The measurement of cell respiratory control is the single most useful test of mitochondrial (dys)function in cells, as reported by renowned bioenergetic scientists Martin Brand, Ph.D., (Buck Institute for Research on Aging, Novato, CA), and David Nicholls, Ph.D., (MRC Mitochondrial Biology Unit, U.K.), in the March 2011 Journal of Biochemistry.
Launched in 2006, the award-winning XF Extracellular Flux Analyzer is the industry standard for measuring cellular bioenergetics, simultaneously measuring the two major energy-producing pathways of the cell—mitochondrial respiration and glycolysis—in a microplate, in real-time.
The XF Analyzer and associated kits determine in vitro oxygen consumption, glycolysis, mitochondrial (dys)function, and fatty acid oxidation. Any cell type can be assayed on the XF Analyzer, including primary, adherent, and suspension cells, as well as islets and isolated mitochondria.
Over 1,500 life sciences researchers worldwide are using the XF Analyzer to further their research into mitochondrial (dys)function, and their collaborative knowledge has been incorporated into the XF Cell Mito Stress Test Kit, which provides a complete cellular bioenergetic profile, by measuring the key parameters of mitochondrial (dys)function, and revealing critical information earlier, information not available in basal metabolism alone.
The XF Cell Mito Stress Test Kit has simplified cellular bioenergetic studies and has become the worldwide standard for measuring mitochondrial (dys)function.
About the Company
Seahorse Bioscience is ranked as one of the 30 largest biotech companies in New England. Founded in 2001, Seahorse is headquartered in Billerica, Massachusetts, U.S.; and has regional offices in Copenhagen, Denmark; and Shanghai, China; plus an international network of distributors. Seahorse has been named in the 2011 Inc. 500|5000 List of Fastest Growing Companies in America, and the XF instrument line was also awarded The Scientist Top 10 Innovations Award in 2009.
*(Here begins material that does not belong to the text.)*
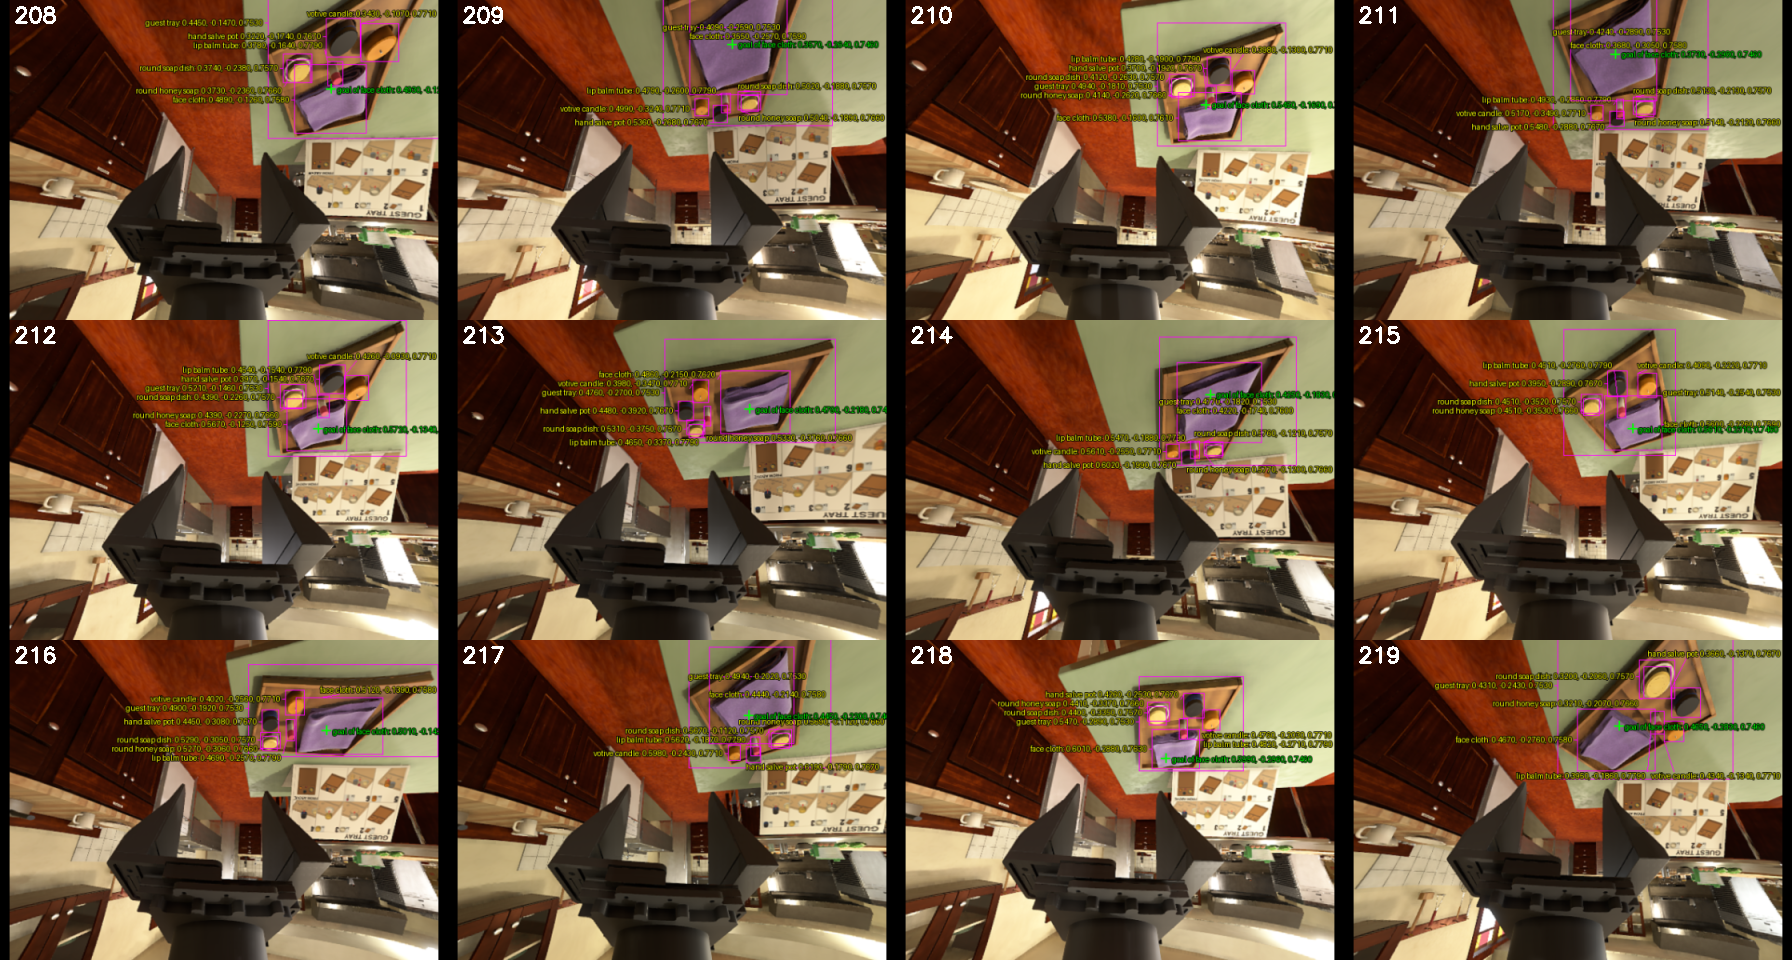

Mitochondrial (dys)function plays a key role in many diseases. Renowned scientists, physicians, and research fellows, working at many of the world’s leading academic institutions, pharmaceutical, and biotechnology companies, are using the XF Analyzer and the XF Cell Mito Stress Test Kit to advance their research in understanding the role of cellular bioenergetics in neurodegeneration, aging, cancer, obesity, diabetes, cardiovascular, toxicology, hepatobiology, immunology, infectious diseases, mitochondrial diseases, model organisms, metabolic disorders, screening, and translational medicine.
Using the XF Cell Mito Stress Test Kit you can now confidently quantify cellular respiration, and yield information that allows a quick and simple assessment of the mitochondrial profile of the cells: how fast they are producing ATP to meet demand, and how much spare respiratory capacity they have to deal with energetic demands.
The XF Cell Mito Stress Test Kit contains enough reagents to run six XF24 or XF96 microplates. Pre-calibrated reagents eliminate the questions and concerns of where to source the reagents, or what concentrations are optimal. You can run a full mitochondrial profile in each well, and the software algorithms automatically calculate the most important metrics, simplifying your work even further.
Additional kits are in development including the XF Glycolysis Stress Test Kit—to measure the glycolytic functionality of the cell, glucose metabolism, glycolytic capacity, and non-glycolytic acidification. Other kits are in development for key applications such as fatty acid oxidation and cell permeabilization.
With growing evidence that cellular bioenergetics play a pivotal role in human aging and disease, the XF Analyzer and associated kits are uniquely positioned for analyzing the metabolic phenotype of cells.
By simultaneously measuring respiration and glycolysis in real-time, and the shift between the two pathways under pathological states, scientists can better understand the connection of physiological traits of cells with genomic and proteomic data to generate new insights into mitochondrial (dys)function, which will lead to a greater understanding, and new treatments of diseases as the human lifespan increases.